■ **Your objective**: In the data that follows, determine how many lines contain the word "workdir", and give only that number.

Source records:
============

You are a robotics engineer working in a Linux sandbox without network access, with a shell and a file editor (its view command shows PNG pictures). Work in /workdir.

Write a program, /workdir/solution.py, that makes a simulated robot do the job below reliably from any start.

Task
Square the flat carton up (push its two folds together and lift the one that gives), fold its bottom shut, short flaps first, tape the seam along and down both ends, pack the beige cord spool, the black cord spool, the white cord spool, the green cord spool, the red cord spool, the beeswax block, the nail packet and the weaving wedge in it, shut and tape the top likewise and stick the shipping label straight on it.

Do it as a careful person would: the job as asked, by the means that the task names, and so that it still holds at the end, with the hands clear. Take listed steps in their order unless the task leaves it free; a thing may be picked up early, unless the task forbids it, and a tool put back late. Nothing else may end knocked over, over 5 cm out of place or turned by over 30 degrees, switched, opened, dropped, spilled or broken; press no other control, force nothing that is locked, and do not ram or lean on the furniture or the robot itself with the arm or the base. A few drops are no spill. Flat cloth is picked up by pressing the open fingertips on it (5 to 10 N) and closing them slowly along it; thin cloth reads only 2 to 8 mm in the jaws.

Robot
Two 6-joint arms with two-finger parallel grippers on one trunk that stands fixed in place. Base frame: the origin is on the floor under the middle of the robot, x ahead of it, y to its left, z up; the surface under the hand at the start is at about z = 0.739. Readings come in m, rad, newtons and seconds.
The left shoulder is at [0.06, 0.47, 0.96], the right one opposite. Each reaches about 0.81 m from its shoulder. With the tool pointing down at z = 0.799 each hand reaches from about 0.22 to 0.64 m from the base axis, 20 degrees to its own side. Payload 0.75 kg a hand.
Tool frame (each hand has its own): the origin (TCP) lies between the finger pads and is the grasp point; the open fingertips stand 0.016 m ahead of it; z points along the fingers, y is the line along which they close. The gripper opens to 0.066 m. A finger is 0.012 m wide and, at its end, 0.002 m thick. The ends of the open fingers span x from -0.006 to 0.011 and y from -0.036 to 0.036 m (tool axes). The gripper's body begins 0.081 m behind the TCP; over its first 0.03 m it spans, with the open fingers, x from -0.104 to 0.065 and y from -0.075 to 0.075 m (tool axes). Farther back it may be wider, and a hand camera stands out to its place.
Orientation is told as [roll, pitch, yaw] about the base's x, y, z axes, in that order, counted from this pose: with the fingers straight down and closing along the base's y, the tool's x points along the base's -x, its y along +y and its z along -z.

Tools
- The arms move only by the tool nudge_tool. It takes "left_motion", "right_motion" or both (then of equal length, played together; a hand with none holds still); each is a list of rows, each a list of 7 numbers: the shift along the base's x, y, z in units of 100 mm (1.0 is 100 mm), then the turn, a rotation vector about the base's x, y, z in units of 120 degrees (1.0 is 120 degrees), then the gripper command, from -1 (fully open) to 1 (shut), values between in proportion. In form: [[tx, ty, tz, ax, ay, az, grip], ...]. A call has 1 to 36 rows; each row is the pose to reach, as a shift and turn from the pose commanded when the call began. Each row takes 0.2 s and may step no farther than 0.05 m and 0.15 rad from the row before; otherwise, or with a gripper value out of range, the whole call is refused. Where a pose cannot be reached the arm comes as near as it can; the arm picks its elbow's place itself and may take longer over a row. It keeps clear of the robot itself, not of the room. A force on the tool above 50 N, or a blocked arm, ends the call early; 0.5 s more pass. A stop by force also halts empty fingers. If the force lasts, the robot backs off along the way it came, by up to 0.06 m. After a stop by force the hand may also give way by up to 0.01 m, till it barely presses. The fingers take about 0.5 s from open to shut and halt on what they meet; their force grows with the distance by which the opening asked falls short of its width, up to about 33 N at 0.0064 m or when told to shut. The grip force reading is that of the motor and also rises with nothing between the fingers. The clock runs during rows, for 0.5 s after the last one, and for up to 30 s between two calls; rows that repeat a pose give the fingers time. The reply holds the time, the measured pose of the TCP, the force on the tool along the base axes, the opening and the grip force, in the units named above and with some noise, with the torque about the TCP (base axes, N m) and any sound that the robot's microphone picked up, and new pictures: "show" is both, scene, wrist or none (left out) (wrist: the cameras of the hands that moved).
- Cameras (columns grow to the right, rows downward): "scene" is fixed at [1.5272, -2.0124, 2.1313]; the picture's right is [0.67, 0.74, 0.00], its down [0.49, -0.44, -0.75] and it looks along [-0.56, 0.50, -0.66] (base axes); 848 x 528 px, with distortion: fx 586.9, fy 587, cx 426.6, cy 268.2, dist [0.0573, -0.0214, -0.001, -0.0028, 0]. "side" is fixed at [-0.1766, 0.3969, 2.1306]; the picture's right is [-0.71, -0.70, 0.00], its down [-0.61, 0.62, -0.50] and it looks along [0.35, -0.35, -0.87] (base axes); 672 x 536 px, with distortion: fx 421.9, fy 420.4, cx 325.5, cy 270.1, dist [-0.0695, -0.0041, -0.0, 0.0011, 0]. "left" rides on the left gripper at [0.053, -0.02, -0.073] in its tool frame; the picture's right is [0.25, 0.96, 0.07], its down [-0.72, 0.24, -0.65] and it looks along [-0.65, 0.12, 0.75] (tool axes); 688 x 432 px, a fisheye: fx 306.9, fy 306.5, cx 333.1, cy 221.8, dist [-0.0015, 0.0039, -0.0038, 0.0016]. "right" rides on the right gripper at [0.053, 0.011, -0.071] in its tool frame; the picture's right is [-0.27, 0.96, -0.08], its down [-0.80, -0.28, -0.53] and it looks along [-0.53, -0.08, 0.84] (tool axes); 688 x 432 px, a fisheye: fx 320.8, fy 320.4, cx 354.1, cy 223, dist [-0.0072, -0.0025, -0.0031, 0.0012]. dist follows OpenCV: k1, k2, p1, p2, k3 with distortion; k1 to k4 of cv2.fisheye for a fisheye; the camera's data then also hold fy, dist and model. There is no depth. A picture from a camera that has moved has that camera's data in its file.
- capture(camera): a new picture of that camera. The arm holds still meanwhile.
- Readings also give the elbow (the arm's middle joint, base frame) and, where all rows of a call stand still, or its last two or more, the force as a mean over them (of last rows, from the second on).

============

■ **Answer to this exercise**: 2